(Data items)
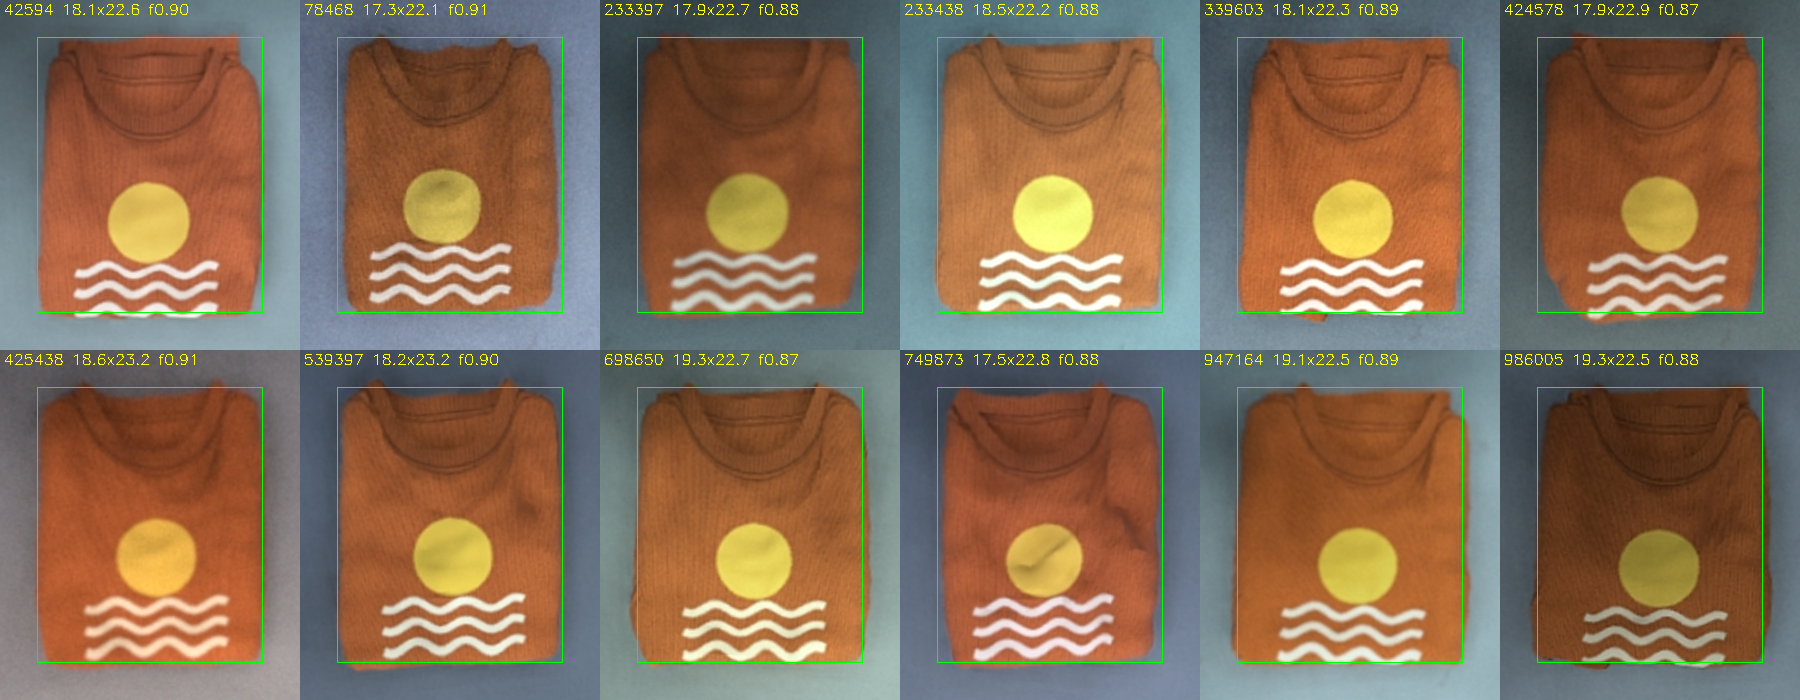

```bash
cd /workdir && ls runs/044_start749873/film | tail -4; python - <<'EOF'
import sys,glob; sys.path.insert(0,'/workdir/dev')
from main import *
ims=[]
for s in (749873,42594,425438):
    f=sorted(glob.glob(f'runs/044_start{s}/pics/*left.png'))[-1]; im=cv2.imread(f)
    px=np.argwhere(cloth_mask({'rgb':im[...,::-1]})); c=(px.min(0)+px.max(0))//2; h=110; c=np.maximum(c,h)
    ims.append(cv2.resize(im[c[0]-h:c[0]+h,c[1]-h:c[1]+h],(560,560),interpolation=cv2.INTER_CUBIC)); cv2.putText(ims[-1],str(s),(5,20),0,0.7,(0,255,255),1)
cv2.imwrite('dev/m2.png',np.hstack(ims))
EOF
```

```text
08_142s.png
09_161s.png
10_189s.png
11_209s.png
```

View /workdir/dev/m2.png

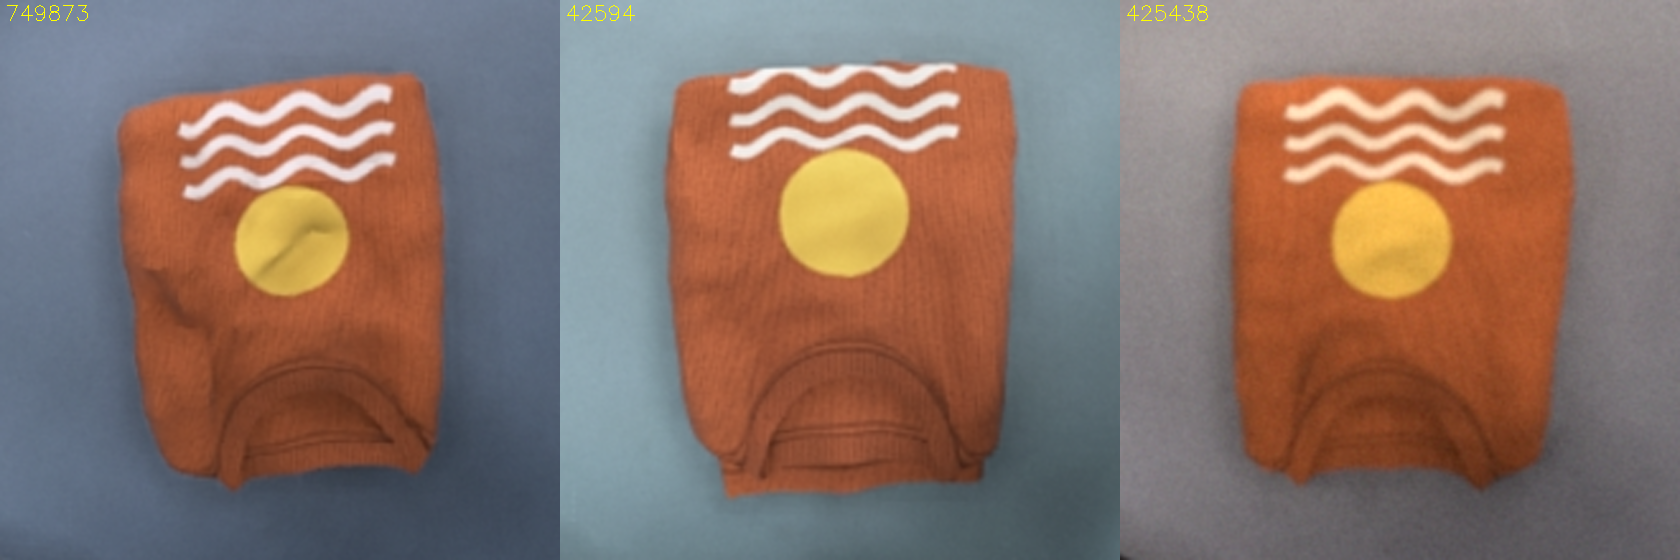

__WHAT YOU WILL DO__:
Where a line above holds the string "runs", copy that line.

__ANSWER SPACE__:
cd /workdir && ls runs/044_start749873/film | tail -4; python - <<'EOF'
    f=sorted(glob.glob(f'runs/044_start{s}/pics/*left.png'))[-1]; im=cv2.imread(f)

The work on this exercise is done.